Der Reichskanzler knüpfte an die Beratung vom 4. Dezember 1926 über den gleichen Gegenstand1 an und bat zunächst um Mitteilung über die finanziellen Einwirkungen2 der von der Zentrumsfraktion dem Reichskabinett zur Beantwortung vorgelegten Fragen3.
Darauf erklärte Staatssekretär Popitz folgendes:
[415] Durch eine einmalige Weihnachtsbeihilfe für die Beamten usw., die sich im Rahmen des Beschlusses des Ministerrats vom 24. November 19264 halte, seien folgende Aufwendungen erforderlich:
für die Beamten, Angestellten, Pensionäre des Reichs | 16,76 | Millionen, | |
für die Kriegsbeschädigten | 23 | Millionen, | |
für die Post | 18,3 | Millionen, | |
für die Reichsbahn | 30 | Millionen, | |
für die Länder | 40 | Millionen, | |
für die Gemeinden | 35 | Millionen. |
a) Die Frage 1) der Zentrumsfraktion, die sich mit den Aufwendungen der Länder und Gemeinden befasse, sei mithin dahin zu beantworten, daß durch die Übernahme der Aufwendungen für Länder und Gemeinden dem Reich ein Kostenaufwand von 75 Millionen Reichsmark entstehen würde5. Er bemerkte, daß es für die Reichsfinanzen gänzlich unmöglich sei, diese Beträge zu übernehmen.
- 5
Der Bayer. MinPräs. Held, der Bad. FM Köhler, der Württ. IM Bolz, der Bayer. FM Krausneck und der Bad. JM Trunk hatten am 6.12.26 aus Stuttgart folgendes Telegramm an den RK gesandt: „Die unterzeichneten Länderminister halten Übernahme des Aufwandes der geplanten Weihnachtsbeihilfe für Beamte durch das Reich auch für die Landesbeamten angesichts der angespannten Finanzlage der Länder für unbedingt geboten. Legen zugleich Verwahrung ein, daß Reichsaktion begonnen ohne vorherige Verständigung mit den Ländern.“ (R 43 I/2568, Bl. 134).
b) Zu Frage 2) der Zentrumsfraktion: Unter der Voraussetzung, daß den Erwerbslosen als Weihnachtsbeihilfe eine einmalige Zuwendung in Höhe einer Wochenunterstützung gewährt werde, werde ein Kostenaufwand von 10,3 Millionen Reichsmark entstehen.
c) Zu Frage 3) der Zentrumsfraktion: Für die Invalidenrentner würden bei Billigung der Zentrumswünsche 27,73 Millionen Reichsmark aufzuwenden sein.
d) Zu Frage 4) der Zentrumsfraktion könne er Angaben nicht machen, da dem Reichsfinanzministerium Unterlagen über die Kleinrentner nicht zur Verfügung ständen.
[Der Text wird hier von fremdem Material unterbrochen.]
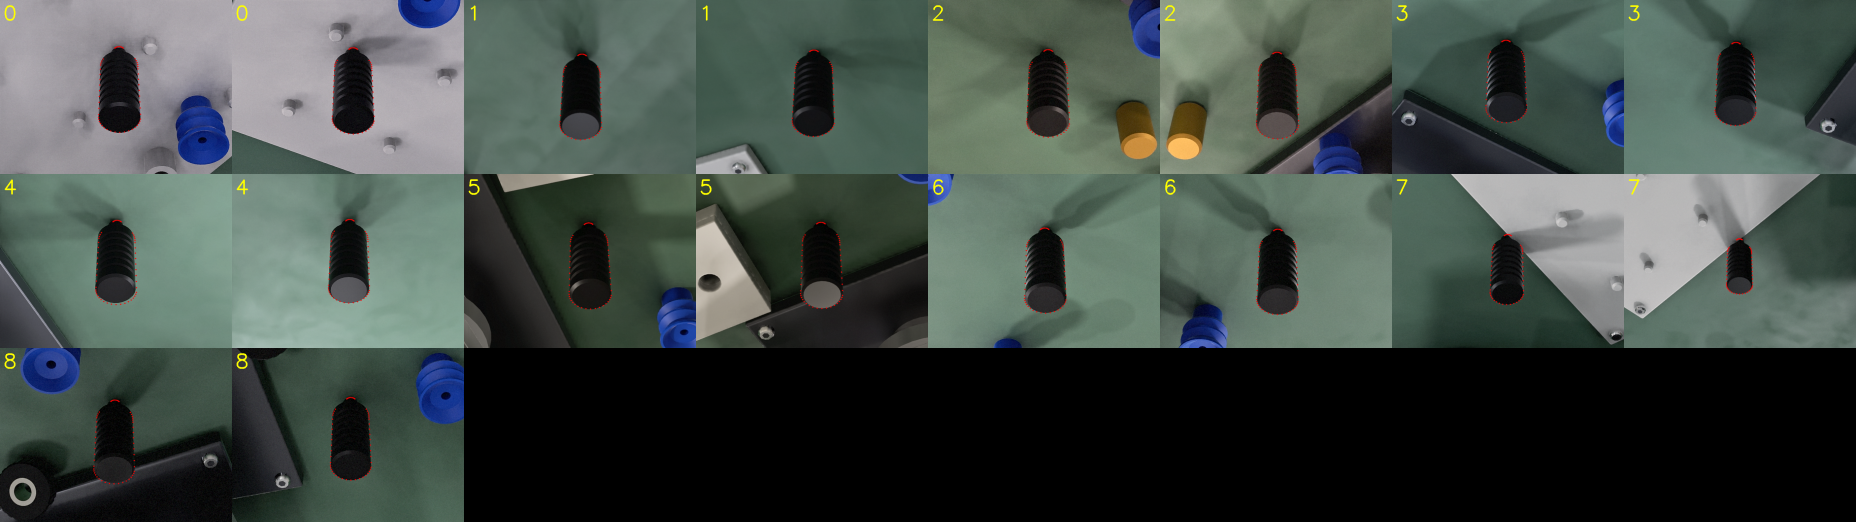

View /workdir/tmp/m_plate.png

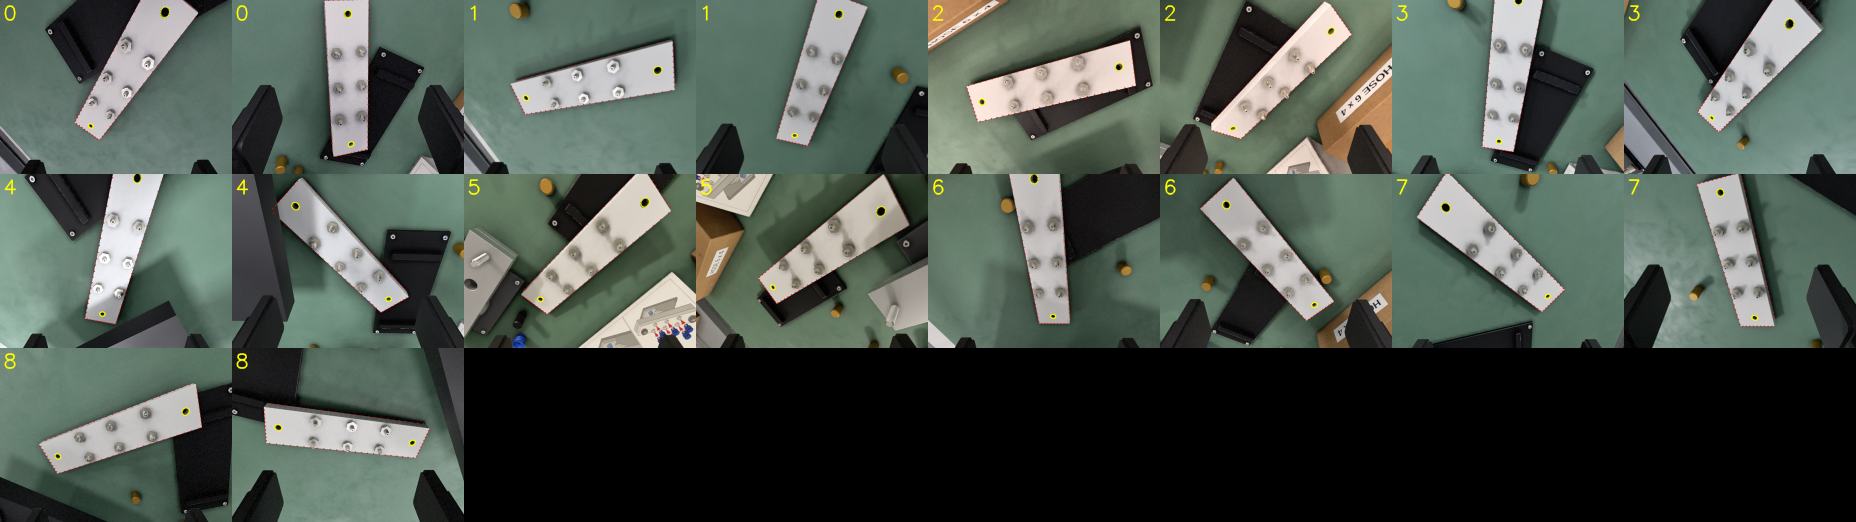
Die Fürsorge für die Kleinrentner sei Sache der Gemeinden. Eine Fürsorge des Reichs für diesen Personenkreis könne gar nicht in Frage kommen.
e) Zu Frage 5): Der Totalaufwand für die Weihnachtsbeihilfen beziffere sich auf rund 200 Millionen Reichsmark.
Staatssekretär Geib erklärte: Die Zahl der Kleinrentner betrage auf Grund des im Reichsarbeitsministerium vorliegenden Materials 380 000 Personen. Falls den Kleinrentnern aus Reichsmitteln eine Weihnachtsunterstützung gewährt werde, werde ein Kostenaufwand von 3,8 Millionen Reichsmark entstehen. Falls die Beihilfe jedoch auf ¼ der Monatsunterstützung ermäßigt werde, werde der Kostenaufwand 2,8 Millionen Reichsmark betragen.
Nach längerer Aussprache stimmte das Kabinett nochmals darüber ab, welche Vorschläge die Reichsregierung den Regierungsparteien bezüglich einer einmaligen Weihnachtsbeihilfe machen solle.
[416] Die Abstimmung ergab eine Bestätigung des Kabinettsbeschlusses vom 24. November 1926, der dahin geht, daß den Beamten der Besoldungsgruppen I bis IV ¼ des Monatsgehalts und den Beamten der Besoldungsgruppen V bis XIII 1/5 des Monatsgehalts gewährt werden soll. Der Mindestbetrag der Beihilfe soll 30 Reichsmark, der Höchstbetrag 60 Reichsmark betragen. Hierzu soll für die Ehefrau ein Betrag von 10 Reichsmark und für jedes Kind ein Betrag von 5 Reichsmark hinzutreten.
Sodann wurde weiter darüber abgestimmt, ob den Forderungen des Zentrums auf Übernahme der den Ländern und Gemeinden durch eine Weihnachtsbeihilfe entstehenden Kosten auf das Reich zugestimmt werde.
Die Forderung wurde abgelehnt.
Abgelehnt wurden ferner die weitergehenden Wünsche der Zentrumsfraktion auf Gewährung einer Reichsbeihilfe an die Erwerbslosen, an die Invalidenrentner und Kleinrentner.
Das Kabinett beschloß ferner, am 9. Dezember 1926 die Verhandlungen mit den Regierungsparteien in der Sache fortzusetzen. An der Besprechung sollen von seiten der Reichsregierung insbesondere der Reichskanzler und der Reichsfinanzminister teilnehmen6.